Formats are basically different content types. They allow publishers to enter information into different fields depending on what content type they are looking to publish on GOV.UK.

We have about 140 GOV.UK formats across different publishing applications such as Whitehall, Mainstream and Specialist Publisher. More than half are present in Whitehall, which is the most complex of all the publishing applications. This includes about 100,000 pieces of content published using the Publications format and about 3500 document collections.

What are templates?

We define templates as different ways of displaying content on GOV.UK, such as tax manuals, news articles by departments, press releases and over 140 more.
The diagram below illustrates the way content was published on GOV.UK and made viewable to users prior to migration.

Pre-Migration: data is stored in each individual application database
Pre-Migration: data is stored in each individual application database

The steps involved are:

  1. Publishers use formats to place content, images, attachments and other information into a specific layout such as a news article.
  2. The created content for each format is stored against each publishing application’s database, for example news article content will be stored in the Whitehall database.
  3. This is then rendered by frontend apps to our various templates, making it viewable to our users.
  4. There is currently a 1 to 1 relationship with formats and templates, so there are over 140 formats and 140 templates on GOV.UK.

Why do we need to reduce templates?

To make consistent improvements on existing templates we need to update 140 templates and over 20 frontend applications.
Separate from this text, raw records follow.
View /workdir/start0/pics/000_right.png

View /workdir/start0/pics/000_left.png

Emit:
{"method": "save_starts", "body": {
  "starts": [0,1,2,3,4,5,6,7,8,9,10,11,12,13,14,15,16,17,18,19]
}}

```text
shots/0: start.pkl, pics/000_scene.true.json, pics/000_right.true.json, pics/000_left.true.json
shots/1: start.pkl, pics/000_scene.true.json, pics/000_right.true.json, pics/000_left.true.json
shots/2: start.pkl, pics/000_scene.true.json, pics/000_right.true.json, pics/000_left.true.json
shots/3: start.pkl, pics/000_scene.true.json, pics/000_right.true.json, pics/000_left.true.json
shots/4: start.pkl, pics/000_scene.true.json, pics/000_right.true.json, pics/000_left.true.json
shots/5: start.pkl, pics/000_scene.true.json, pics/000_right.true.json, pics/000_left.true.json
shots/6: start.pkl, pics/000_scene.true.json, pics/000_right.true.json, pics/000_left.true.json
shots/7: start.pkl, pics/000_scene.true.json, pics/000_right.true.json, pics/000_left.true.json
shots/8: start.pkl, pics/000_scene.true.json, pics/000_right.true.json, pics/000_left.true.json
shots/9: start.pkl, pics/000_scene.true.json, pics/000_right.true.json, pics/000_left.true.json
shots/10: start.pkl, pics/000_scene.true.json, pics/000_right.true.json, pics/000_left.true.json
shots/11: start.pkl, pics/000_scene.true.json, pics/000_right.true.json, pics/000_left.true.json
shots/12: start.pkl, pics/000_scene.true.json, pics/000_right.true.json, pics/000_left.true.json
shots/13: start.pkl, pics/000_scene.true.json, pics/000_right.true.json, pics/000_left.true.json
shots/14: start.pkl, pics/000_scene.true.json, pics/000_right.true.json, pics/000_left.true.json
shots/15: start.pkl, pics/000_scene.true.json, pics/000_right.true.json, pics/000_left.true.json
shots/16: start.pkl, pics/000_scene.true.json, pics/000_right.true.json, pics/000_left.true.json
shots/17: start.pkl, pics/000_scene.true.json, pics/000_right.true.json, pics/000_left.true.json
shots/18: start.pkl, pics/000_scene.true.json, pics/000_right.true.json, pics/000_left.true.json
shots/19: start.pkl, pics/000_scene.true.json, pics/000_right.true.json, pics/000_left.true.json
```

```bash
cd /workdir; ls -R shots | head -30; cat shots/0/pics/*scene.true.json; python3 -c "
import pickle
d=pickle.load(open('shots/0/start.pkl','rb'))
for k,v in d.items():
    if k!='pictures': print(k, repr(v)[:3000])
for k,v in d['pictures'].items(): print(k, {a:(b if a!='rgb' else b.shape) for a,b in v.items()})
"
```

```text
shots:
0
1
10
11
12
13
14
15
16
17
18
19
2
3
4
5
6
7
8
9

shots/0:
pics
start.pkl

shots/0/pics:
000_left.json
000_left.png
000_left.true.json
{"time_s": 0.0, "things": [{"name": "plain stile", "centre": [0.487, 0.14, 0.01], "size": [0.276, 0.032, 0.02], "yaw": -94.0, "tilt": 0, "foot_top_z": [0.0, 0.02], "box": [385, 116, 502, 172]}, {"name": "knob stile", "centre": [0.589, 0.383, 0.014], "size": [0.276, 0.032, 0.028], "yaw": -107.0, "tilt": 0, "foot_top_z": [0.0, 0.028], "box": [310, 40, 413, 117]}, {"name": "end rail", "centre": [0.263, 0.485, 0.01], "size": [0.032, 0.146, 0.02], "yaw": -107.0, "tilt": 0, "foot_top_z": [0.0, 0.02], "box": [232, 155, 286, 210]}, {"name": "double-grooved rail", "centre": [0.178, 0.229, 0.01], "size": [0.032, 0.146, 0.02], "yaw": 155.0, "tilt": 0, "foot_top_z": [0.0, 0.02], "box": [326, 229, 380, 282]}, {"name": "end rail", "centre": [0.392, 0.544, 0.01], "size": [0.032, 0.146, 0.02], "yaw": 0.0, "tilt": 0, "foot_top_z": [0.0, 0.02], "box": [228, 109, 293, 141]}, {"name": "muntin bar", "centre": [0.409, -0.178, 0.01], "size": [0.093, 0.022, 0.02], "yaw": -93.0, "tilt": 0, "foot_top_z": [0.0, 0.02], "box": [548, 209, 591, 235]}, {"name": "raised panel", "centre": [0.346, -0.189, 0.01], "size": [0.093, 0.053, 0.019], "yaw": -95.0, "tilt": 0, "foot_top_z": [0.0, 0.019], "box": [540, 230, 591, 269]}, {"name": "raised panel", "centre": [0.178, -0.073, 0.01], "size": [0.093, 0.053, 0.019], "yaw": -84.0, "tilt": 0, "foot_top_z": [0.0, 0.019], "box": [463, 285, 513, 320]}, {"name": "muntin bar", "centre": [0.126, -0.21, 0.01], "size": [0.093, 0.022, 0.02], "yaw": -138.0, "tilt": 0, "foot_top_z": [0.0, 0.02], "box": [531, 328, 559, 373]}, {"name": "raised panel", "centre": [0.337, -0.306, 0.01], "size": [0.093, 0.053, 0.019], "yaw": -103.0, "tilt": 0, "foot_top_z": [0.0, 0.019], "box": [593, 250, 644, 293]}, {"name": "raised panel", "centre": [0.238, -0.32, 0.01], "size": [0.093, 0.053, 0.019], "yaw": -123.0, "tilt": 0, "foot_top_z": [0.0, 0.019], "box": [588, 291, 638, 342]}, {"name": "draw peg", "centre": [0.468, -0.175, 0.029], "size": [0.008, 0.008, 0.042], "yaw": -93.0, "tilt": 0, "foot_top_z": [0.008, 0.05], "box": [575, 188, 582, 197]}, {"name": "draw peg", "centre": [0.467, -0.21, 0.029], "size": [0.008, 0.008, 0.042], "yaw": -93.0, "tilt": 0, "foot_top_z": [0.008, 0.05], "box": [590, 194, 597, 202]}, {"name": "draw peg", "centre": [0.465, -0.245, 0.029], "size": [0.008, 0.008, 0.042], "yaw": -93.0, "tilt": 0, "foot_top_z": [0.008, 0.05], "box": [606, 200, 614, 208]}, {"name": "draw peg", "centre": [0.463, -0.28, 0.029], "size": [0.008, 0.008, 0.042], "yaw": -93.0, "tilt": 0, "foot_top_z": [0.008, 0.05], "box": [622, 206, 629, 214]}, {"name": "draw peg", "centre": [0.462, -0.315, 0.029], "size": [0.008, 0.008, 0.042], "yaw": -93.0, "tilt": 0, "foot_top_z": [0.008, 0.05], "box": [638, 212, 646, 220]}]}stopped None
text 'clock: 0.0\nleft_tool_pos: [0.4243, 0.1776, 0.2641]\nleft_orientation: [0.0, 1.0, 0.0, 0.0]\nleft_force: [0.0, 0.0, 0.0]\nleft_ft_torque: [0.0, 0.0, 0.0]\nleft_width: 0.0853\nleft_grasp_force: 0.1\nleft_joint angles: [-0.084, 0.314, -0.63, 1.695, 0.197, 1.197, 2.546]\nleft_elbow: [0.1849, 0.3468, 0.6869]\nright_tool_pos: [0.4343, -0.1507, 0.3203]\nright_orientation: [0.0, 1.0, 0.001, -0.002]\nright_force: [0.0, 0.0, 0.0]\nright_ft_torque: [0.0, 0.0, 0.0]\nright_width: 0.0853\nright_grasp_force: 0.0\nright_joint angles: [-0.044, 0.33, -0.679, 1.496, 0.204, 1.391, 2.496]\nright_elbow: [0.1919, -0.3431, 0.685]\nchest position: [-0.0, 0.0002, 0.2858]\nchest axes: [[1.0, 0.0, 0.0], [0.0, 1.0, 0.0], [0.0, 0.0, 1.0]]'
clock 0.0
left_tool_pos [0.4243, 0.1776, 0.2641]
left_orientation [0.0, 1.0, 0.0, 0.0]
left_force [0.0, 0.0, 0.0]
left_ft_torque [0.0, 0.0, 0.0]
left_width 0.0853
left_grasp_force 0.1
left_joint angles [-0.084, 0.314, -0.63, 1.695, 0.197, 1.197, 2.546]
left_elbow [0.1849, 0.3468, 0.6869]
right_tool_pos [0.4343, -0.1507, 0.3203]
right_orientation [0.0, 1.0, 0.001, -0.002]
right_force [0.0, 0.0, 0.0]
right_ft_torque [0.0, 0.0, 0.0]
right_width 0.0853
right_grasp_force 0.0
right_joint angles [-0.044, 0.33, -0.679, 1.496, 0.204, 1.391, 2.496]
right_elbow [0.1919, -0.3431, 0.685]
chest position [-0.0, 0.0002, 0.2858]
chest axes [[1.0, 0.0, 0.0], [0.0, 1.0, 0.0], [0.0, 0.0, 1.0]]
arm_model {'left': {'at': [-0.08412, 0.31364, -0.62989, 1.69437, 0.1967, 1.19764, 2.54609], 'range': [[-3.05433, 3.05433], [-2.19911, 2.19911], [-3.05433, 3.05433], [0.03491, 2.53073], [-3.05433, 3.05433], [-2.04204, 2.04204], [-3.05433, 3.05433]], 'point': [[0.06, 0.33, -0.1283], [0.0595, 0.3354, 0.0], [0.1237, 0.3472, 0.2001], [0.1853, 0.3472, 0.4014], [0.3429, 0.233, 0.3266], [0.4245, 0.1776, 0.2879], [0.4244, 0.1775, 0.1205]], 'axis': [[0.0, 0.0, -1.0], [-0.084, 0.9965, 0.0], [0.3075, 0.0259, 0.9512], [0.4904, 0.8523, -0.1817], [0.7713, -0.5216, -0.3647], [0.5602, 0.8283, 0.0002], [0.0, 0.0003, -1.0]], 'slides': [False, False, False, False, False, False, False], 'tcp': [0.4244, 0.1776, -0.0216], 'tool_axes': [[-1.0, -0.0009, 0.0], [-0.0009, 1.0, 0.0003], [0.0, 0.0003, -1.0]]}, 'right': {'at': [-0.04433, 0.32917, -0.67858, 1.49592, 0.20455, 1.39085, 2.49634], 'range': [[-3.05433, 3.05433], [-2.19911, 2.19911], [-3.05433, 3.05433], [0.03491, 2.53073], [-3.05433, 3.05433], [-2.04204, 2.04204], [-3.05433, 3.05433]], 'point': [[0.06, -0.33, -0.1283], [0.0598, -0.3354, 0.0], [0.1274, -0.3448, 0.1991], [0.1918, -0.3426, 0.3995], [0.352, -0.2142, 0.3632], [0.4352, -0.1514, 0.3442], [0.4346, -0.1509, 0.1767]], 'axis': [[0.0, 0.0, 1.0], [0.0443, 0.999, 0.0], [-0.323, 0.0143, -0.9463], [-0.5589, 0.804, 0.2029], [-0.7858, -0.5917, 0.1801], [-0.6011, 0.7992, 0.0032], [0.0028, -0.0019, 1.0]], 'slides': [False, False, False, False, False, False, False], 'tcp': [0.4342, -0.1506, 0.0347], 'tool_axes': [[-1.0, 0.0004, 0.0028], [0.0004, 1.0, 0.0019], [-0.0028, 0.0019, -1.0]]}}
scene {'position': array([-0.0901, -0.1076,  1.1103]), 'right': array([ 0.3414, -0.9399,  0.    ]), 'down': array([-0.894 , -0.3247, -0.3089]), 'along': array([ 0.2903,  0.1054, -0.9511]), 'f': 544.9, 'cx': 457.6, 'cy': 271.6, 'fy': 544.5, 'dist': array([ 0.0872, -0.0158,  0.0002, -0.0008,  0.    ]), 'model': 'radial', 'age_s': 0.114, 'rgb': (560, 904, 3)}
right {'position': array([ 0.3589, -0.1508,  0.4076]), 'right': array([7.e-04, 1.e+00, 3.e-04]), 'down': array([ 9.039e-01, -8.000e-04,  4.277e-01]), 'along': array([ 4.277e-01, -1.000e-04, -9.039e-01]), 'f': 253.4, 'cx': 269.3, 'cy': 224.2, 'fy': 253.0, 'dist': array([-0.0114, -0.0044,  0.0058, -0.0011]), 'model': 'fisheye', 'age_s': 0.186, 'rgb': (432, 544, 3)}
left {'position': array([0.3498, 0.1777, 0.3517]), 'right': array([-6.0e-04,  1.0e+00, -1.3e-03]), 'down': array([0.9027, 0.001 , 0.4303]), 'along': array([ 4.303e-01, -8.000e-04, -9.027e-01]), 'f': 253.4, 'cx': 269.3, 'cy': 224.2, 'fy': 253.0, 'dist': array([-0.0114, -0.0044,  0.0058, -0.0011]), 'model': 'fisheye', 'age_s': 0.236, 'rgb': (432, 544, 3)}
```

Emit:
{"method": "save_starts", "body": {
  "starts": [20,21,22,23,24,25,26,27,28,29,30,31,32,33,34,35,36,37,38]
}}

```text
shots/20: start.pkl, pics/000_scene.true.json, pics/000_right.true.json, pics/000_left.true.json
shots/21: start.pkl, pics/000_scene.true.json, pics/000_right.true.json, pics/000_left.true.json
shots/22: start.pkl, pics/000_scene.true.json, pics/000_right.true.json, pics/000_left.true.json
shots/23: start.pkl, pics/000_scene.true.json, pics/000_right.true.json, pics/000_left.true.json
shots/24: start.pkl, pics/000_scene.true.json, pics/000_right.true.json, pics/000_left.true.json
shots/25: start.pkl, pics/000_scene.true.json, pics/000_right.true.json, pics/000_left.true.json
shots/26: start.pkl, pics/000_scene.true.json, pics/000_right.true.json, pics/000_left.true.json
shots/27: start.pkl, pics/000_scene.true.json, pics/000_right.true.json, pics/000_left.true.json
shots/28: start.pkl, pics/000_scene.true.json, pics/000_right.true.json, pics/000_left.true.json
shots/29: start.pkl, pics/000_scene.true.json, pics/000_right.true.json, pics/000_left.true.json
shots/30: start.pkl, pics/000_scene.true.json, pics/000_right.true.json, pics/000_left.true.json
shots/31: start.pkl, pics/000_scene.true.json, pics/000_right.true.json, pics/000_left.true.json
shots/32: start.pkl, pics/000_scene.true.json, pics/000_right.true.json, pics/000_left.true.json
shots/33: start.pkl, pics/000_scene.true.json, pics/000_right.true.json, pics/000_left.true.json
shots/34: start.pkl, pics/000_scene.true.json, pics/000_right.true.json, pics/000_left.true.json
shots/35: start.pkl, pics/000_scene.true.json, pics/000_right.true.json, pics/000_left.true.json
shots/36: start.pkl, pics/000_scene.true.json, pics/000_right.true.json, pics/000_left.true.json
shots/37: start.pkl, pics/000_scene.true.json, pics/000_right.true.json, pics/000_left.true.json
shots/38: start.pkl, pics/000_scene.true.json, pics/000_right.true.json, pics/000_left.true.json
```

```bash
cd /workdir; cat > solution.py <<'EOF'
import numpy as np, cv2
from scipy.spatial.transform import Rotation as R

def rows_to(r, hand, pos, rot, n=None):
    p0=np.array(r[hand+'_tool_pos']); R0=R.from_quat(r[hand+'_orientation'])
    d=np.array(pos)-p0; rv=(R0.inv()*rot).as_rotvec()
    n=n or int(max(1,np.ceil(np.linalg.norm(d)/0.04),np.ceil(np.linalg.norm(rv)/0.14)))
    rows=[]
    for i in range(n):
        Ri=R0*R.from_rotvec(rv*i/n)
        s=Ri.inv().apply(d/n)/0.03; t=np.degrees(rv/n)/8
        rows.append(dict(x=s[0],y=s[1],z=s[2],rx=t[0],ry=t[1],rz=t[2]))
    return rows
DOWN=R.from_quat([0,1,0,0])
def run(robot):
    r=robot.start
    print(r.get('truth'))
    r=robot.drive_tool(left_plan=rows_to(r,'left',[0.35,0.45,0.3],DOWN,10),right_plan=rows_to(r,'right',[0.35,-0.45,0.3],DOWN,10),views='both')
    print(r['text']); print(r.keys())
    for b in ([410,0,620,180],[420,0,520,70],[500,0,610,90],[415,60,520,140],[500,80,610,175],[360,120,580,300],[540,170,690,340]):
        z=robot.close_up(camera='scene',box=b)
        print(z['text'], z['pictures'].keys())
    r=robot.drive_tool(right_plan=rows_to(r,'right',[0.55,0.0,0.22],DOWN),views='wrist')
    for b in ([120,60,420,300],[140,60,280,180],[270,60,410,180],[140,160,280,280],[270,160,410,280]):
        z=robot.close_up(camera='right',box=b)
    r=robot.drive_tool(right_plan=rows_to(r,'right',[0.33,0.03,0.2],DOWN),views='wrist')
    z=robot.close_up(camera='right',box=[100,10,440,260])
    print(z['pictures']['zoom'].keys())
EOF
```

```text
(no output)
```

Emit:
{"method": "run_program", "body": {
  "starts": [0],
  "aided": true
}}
This requires extensive knowledge of our architecture and leads to duplication of work for our developers and designers, slowing down the process of iterating on GOV.UK.

Template consolidation aims to reduce design and frontend duplication and complexity, making it simpler and faster for us to iterate. This will pave the way for exciting improvements in the future.

How does the format migration work tie in with template consolidation?

For all formats which have already been migrated to the publishing platform (for example Specialist Publisher and some Whitehall formats such as detailed guides), the content is stored in a centralised place called the content store.

 Post template consolidation and format migration: fewer templates and a centralised content store for all content
Post template consolidation and format migration: fewer templates and a centralised content store for all content

The migration programme, by creating the content store, is making it simpler to consume content by the frontend. This means template consolidation can focus on reducing the number of templates and begin to untangle the frontend architecture and make consistent template designs.

However, we’ll not be reducing the number of formats or changing the publisher workflow for publishers. Our focus is on GOV.UK frontend and making this simpler.

Making GOV.UK open and accountable

As GOV.UK aims to make government more open, both template consolidation and the migration programme are creating an architecture that allow us to do this in an iterative and easy way. We hope to respond to changing needs and contribute to making GOV.UK its own archive with this work.